OTHER PROMINENT SUPPORTERS: Cowboys Owner Jerry Jones said he is a "proponent" of a cold-weather Super Bowl. Jones: "The very nature of Super Bowl elements can be -- it doesn't have to be but it can be -- a common factor in how the season unfolds. So why can't it be a factor in how the ultimate champion is determined?" (FT. WORTH STAR-TELEGRAM, 5/25). Broncos Owner Pat Bowlen: "It would be a great one-time thing. I personally love New York. I think it's a great place. I would imagine other owners feel the same way" (N.Y. DAILY NEWS, 5/25). Meanwhile, the four U.S. Sens. from New York and New Jersey -- Charles Schumer (D-NY), Kirsten Gillibrand (D-NY), Robert Menendez (D-NJ) and Frank Lautenberg (D-NJ) -- "wrote a letter to Goodell on Monday endorsing a possible New York-area Super Bowl." The letter read in part, "As the nation's most populous metro area with more than 19 million people, and as the nation's top media market, the fanfare of the Super Bowl would be uniquely enhanced by the vibrancy that the region has to offer" (WASHINGTON POST, 5/25).

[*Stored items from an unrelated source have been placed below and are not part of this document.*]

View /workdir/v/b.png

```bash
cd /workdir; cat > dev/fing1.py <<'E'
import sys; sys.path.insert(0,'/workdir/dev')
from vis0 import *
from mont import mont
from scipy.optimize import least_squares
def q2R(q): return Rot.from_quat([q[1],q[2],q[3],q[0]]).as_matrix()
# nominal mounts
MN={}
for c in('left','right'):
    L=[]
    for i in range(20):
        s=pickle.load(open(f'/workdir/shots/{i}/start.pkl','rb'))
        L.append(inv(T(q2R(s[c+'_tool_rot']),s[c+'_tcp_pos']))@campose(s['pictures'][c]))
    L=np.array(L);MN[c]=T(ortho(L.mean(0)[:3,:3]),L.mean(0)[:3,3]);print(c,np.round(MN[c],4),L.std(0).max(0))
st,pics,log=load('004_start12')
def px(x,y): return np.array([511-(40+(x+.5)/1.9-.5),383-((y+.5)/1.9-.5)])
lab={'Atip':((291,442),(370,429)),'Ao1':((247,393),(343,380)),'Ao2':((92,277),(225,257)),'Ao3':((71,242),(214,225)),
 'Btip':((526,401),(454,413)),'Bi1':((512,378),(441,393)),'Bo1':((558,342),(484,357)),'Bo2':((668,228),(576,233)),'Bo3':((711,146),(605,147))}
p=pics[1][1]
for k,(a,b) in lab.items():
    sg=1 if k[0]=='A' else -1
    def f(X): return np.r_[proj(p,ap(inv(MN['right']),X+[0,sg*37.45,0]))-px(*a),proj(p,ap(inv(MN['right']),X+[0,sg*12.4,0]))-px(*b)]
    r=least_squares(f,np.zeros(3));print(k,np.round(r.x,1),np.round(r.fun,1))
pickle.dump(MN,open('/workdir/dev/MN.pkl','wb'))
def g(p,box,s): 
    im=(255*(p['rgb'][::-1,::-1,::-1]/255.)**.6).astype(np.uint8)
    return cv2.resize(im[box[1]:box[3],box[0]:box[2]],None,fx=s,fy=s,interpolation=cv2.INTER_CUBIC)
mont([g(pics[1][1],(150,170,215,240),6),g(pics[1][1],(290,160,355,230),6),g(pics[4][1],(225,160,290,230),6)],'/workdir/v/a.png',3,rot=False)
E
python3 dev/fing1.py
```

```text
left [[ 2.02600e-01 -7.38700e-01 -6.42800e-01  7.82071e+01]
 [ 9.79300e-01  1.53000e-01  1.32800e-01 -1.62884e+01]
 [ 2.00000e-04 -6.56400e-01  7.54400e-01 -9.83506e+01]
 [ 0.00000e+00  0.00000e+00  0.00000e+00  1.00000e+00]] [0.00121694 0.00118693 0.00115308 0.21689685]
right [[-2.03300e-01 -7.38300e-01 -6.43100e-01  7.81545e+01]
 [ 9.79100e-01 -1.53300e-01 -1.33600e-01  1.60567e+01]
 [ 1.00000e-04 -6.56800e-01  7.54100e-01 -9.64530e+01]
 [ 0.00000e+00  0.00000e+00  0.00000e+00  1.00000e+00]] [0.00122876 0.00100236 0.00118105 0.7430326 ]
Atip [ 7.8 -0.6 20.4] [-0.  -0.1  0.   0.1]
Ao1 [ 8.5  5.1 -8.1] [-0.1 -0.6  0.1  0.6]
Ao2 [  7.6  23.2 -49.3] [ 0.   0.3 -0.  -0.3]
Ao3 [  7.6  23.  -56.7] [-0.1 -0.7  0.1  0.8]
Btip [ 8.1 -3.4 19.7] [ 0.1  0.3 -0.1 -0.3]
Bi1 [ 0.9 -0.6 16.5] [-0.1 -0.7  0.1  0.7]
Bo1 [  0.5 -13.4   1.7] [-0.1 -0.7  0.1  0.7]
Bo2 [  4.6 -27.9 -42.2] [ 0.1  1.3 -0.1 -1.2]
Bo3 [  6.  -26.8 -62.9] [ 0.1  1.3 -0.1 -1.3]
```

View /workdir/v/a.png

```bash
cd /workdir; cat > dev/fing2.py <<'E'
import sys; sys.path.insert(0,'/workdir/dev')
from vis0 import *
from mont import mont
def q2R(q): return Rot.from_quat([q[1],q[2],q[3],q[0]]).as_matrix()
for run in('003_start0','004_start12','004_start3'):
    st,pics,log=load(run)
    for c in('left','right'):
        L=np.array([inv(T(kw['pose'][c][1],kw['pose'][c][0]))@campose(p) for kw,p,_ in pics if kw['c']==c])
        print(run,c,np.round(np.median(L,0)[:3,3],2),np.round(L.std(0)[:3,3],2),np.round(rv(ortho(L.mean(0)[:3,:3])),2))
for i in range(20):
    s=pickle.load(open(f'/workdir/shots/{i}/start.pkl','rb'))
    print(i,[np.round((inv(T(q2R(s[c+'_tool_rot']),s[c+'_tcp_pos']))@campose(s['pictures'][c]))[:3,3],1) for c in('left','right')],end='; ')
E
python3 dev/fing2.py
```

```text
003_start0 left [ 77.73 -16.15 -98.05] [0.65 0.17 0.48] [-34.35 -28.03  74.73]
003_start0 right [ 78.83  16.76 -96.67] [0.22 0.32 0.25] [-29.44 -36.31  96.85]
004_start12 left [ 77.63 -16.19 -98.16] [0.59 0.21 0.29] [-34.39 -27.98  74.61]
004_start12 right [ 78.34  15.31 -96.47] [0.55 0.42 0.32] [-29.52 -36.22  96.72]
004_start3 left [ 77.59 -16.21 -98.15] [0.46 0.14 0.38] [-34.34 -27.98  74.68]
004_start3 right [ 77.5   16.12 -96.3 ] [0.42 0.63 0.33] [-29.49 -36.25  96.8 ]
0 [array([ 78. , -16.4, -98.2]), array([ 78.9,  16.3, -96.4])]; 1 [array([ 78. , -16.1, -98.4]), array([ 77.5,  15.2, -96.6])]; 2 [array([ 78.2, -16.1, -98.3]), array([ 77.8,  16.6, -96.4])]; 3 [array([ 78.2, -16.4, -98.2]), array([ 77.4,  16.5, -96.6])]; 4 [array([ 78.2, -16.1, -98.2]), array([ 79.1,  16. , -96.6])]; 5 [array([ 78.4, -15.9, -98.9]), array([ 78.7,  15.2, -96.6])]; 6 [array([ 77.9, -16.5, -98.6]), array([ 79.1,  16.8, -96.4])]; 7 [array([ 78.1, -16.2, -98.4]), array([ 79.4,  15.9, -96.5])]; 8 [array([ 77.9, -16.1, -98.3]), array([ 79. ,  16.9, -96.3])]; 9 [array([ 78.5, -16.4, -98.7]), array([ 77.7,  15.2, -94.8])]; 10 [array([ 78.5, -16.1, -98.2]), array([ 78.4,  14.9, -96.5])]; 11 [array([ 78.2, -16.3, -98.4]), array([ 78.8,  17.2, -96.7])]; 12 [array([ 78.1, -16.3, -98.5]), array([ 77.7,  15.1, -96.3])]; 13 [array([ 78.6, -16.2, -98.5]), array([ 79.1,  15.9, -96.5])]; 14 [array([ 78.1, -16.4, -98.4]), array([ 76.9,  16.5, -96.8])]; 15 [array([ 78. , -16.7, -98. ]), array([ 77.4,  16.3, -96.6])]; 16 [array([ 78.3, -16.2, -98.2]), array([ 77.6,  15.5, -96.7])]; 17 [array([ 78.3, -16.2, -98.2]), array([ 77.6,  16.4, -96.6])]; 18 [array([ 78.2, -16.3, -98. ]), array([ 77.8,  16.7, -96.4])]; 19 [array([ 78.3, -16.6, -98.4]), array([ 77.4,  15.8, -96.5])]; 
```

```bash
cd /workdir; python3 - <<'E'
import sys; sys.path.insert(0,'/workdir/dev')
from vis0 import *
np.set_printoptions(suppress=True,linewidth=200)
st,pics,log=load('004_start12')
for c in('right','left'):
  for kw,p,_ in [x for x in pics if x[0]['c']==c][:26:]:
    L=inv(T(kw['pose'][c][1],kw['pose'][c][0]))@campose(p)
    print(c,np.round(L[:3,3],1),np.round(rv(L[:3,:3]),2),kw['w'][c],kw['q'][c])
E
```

|Many Consider New Meadowlands Stadium
A Virtual Lock For 2014 Super Bowl
FULL-SCALE COVERAGE: The DAILY NEWS' Myers wrote "another clue that this is a virtual lock" is that NFL Network is scheduled to "broadcast the Super Bowl selection show live" at 3:00pm ET today. Myers: "The network needs programming, but it's not likely they would air a 90-minute special to announce that Miami is getting the game for the 10th time or Tampa for the fifth time. The league did not waive its 50-degree weather requirement so it can vote down New York" (N.Y. DAILY NEWS, 5/23). On Long Island, Neil Best notes NFL Network "has been touting live, 90-minute coverage surrounding the announcement, with a host, two analysts and three reporters, one for each bidding city." Best: "Funny, I don't recall that sort of show for last year's news that New Orleans would host the 2013 Super Bowl" (NEWSDAY, 5/25). ESPN.com's John Clayton wrote, "The fact that the league is turning the vote into a mini-game show tells you the Super Bowl is probably heading to the New York area. They didn't have a Super Bowl selection show when South Florida and Tampa ... made their successful bids in past years" (ESPN.com, 5/20).
LEVERAGE FOR NAMING RIGHTS? In N.Y., Manish Mehta writes a winning bid for the Super Bowl would "provide the Jets and Giants some much-needed leverage in their ongoing search for a naming-rights sponsor for the new stadium." Their asking price has "dipped to below" $20M annually, but the "prestige of landing the Super Bowl ... may help accelerate the process and raise the asking price." Johnson: "I don't know if it will definitely speed up the process, but it definitely can't hurt. That might be an indirect benefit. It's hard to quantify what the value will be for a naming rights sponsor. But I think that certainly has some value." Mara: "It would be an attractive feature for a potential naming rights partner. It also creates a certain amount of excitement about the building, which I think -- in an indirect way -- can help spur sales of suites and club seats and sponsorships." Mehta notes the Dolphins "capitalized on hosting" Super Bowl XLIV this year by securing a five-year, $37.5M naming-rights agreement with Sun Life Financial in January (N.Y. DAILY NEWS, 5/25). The N.Y. POST's Hubbuch reports the Jets' "inability to sell PSLs and the lack of success by both the Jets and Giants in landing a title sponsor for their new stadium hasn't gone unnoticed by other NFL owners." Kraft yesterday said that the "struggles on both of those fronts are a big reason why the joint Jets-Giants bid is expected to get" Super Bowl XLVIII (N.Y. POST, 5/25). ESPN.com's Clayton: "The cold, hard facts are how much having a New York Super Bowl would help the sale of premium seats at the expensive new Meadowlands stadium" (ESPN.com, 5/20).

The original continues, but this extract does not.